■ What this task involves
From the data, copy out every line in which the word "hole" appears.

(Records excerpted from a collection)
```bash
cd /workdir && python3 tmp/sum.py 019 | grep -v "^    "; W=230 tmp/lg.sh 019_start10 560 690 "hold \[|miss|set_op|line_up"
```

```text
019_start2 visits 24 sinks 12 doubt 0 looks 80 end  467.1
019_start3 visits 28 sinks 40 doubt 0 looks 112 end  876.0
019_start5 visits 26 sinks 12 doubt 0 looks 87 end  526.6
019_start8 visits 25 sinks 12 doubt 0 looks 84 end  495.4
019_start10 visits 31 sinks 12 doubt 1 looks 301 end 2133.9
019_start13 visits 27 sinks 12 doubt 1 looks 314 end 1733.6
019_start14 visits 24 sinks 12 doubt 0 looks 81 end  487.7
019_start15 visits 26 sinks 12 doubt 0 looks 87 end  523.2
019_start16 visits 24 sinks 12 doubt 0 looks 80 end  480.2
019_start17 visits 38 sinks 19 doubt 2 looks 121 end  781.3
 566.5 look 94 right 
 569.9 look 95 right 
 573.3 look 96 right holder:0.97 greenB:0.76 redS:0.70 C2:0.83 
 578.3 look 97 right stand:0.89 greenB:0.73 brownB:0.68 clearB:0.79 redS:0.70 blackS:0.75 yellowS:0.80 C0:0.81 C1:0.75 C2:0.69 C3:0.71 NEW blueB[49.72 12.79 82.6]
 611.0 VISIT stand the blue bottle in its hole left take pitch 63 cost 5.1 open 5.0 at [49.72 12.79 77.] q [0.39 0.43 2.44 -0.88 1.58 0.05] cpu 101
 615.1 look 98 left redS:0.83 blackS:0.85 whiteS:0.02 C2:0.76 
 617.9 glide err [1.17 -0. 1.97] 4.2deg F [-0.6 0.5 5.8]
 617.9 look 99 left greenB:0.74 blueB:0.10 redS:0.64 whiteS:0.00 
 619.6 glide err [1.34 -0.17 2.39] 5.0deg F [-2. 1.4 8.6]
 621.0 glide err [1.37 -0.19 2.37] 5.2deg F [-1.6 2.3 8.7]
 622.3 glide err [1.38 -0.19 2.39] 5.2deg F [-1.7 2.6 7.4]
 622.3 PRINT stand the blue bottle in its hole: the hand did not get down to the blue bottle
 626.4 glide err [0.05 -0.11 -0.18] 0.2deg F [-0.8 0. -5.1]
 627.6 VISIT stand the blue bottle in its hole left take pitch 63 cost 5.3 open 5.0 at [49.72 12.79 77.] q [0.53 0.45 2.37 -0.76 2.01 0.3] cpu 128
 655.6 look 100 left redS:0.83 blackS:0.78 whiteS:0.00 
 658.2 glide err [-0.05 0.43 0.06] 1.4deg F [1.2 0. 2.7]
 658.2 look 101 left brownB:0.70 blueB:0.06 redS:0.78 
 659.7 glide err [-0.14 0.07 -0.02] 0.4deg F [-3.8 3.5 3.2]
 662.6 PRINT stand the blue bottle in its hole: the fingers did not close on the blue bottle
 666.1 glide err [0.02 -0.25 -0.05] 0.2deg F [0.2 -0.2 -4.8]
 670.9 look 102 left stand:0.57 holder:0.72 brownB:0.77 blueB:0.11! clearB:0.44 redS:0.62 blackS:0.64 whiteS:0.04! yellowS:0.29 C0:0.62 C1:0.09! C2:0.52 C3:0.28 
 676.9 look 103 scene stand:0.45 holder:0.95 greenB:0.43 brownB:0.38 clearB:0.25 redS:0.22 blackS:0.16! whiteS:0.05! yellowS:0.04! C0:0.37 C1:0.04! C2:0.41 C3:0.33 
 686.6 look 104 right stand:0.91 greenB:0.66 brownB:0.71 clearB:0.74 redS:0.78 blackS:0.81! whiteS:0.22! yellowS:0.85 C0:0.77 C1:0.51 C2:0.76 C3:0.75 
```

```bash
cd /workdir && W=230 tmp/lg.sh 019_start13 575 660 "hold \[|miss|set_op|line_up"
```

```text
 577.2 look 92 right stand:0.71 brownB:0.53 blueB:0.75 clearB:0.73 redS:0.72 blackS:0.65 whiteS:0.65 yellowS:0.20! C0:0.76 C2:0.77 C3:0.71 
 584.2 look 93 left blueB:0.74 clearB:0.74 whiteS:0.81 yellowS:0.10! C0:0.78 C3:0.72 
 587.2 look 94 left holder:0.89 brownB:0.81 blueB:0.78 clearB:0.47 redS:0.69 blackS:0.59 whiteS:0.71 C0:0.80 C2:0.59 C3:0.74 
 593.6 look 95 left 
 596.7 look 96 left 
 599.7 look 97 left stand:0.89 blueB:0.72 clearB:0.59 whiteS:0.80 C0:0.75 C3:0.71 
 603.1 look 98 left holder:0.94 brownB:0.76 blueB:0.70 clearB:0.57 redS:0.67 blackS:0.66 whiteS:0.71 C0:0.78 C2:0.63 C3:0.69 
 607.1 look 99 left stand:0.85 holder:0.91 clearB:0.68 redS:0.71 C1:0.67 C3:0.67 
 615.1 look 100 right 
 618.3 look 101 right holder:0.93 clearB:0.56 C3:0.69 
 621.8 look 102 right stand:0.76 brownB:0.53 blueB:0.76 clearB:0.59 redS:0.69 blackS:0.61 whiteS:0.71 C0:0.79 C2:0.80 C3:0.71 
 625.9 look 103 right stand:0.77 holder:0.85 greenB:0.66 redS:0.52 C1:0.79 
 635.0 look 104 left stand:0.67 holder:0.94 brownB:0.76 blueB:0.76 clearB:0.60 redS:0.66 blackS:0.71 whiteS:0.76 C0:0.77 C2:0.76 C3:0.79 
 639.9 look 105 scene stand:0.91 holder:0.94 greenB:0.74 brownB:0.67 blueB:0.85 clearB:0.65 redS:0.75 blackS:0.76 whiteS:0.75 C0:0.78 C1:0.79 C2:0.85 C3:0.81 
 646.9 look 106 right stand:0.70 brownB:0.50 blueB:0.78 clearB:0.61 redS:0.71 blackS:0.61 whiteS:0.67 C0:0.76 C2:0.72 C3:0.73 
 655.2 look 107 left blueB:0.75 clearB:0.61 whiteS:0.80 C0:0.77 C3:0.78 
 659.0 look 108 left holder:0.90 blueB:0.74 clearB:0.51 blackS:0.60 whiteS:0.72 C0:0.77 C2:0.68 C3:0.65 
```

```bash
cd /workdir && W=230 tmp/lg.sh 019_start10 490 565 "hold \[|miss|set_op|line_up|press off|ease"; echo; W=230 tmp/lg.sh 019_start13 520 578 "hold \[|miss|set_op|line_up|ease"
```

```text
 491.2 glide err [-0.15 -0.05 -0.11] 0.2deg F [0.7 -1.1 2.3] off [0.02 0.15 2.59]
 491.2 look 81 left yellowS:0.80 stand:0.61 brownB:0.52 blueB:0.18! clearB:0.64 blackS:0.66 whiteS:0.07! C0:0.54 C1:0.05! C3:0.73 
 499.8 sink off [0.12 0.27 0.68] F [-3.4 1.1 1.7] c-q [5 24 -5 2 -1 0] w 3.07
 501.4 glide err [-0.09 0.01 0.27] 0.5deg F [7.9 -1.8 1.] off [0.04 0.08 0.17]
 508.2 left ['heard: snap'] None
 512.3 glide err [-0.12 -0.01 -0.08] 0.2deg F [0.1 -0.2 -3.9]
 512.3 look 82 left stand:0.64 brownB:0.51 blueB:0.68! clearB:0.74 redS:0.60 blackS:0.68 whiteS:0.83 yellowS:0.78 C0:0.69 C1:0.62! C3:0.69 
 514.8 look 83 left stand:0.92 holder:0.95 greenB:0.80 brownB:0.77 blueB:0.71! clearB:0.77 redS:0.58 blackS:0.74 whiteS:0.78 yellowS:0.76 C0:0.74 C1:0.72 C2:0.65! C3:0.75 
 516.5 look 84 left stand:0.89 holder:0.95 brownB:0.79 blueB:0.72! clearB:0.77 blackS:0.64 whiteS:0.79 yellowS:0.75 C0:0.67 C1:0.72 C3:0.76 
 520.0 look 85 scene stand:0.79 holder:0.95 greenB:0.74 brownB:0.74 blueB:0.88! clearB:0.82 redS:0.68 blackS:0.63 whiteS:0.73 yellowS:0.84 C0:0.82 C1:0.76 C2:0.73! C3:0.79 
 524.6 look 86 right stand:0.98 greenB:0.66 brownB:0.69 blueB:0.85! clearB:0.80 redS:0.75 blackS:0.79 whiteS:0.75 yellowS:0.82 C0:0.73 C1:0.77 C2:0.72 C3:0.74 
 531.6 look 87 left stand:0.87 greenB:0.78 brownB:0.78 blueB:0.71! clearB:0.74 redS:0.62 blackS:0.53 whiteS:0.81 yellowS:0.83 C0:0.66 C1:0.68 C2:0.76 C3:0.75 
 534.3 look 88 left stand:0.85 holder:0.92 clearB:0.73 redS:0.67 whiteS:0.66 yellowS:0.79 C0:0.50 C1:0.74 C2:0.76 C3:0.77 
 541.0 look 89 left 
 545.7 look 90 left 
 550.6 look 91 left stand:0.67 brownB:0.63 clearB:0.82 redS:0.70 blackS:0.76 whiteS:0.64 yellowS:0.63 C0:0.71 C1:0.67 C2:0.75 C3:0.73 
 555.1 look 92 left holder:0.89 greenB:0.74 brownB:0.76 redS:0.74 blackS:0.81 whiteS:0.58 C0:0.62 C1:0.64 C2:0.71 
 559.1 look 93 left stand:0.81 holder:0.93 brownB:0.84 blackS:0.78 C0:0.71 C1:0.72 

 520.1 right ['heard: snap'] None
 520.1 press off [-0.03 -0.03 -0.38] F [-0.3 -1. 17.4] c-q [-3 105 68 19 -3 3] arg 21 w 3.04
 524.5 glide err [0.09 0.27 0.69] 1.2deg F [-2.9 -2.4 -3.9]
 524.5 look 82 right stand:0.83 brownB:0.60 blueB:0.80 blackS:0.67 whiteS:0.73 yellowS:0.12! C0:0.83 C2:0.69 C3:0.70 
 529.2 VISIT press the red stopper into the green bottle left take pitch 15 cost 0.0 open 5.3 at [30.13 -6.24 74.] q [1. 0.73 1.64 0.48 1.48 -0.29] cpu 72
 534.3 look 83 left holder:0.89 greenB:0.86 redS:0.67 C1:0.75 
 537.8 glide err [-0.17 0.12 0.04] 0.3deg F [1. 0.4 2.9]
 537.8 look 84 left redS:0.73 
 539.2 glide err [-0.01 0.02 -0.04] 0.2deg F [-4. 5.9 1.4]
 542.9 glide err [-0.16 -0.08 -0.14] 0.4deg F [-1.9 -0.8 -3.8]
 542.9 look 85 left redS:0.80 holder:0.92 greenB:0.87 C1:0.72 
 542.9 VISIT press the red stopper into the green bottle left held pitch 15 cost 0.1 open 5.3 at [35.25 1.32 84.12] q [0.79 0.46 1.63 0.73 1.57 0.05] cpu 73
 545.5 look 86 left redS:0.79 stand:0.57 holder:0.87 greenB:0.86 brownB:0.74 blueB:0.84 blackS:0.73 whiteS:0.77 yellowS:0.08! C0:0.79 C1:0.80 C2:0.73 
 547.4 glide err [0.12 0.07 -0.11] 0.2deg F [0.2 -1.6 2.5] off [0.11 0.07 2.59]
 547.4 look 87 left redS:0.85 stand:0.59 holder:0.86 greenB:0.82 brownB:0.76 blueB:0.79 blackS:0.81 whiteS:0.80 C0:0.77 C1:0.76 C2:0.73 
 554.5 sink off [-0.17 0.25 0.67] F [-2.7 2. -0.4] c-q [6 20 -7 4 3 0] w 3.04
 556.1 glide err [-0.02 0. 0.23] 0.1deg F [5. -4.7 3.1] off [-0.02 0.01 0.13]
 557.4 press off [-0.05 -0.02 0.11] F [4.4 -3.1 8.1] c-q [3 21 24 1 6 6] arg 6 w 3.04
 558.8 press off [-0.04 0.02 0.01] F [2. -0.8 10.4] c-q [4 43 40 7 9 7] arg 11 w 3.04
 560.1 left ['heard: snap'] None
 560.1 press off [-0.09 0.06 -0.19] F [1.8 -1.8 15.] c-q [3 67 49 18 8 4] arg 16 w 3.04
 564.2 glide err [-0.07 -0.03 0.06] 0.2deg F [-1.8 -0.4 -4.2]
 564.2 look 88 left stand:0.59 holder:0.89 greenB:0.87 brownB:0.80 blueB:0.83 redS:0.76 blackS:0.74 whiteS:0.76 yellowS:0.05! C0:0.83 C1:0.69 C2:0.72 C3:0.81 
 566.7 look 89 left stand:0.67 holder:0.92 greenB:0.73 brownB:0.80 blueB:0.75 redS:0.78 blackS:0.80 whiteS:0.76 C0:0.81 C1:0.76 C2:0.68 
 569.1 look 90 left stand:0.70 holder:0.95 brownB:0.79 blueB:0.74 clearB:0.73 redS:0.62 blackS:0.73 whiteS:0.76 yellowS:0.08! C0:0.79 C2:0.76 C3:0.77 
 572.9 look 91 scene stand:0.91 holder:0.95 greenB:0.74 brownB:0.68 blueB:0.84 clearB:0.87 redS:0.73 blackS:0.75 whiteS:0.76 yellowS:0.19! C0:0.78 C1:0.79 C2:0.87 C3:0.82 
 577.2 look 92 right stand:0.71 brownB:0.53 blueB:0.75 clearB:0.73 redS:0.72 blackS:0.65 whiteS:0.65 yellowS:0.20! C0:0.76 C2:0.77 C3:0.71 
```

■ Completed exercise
 611.0 VISIT stand the blue bottle in its hole left take pitch 63 cost 5.1 open 5.0 at [49.72 12.79 77.] q [0.39 0.43 2.44 -0.88 1.58 0.05] cpu 101
 622.3 PRINT stand the blue bottle in its hole: the hand did not get down to the blue bottle
 627.6 VISIT stand the blue bottle in its hole left take pitch 63 cost 5.3 open 5.0 at [49.72 12.79 77.] q [0.53 0.45 2.37 -0.76 2.01 0.3] cpu 128
 662.6 PRINT stand the blue bottle in its hole: the fingers did not close on the blue bottle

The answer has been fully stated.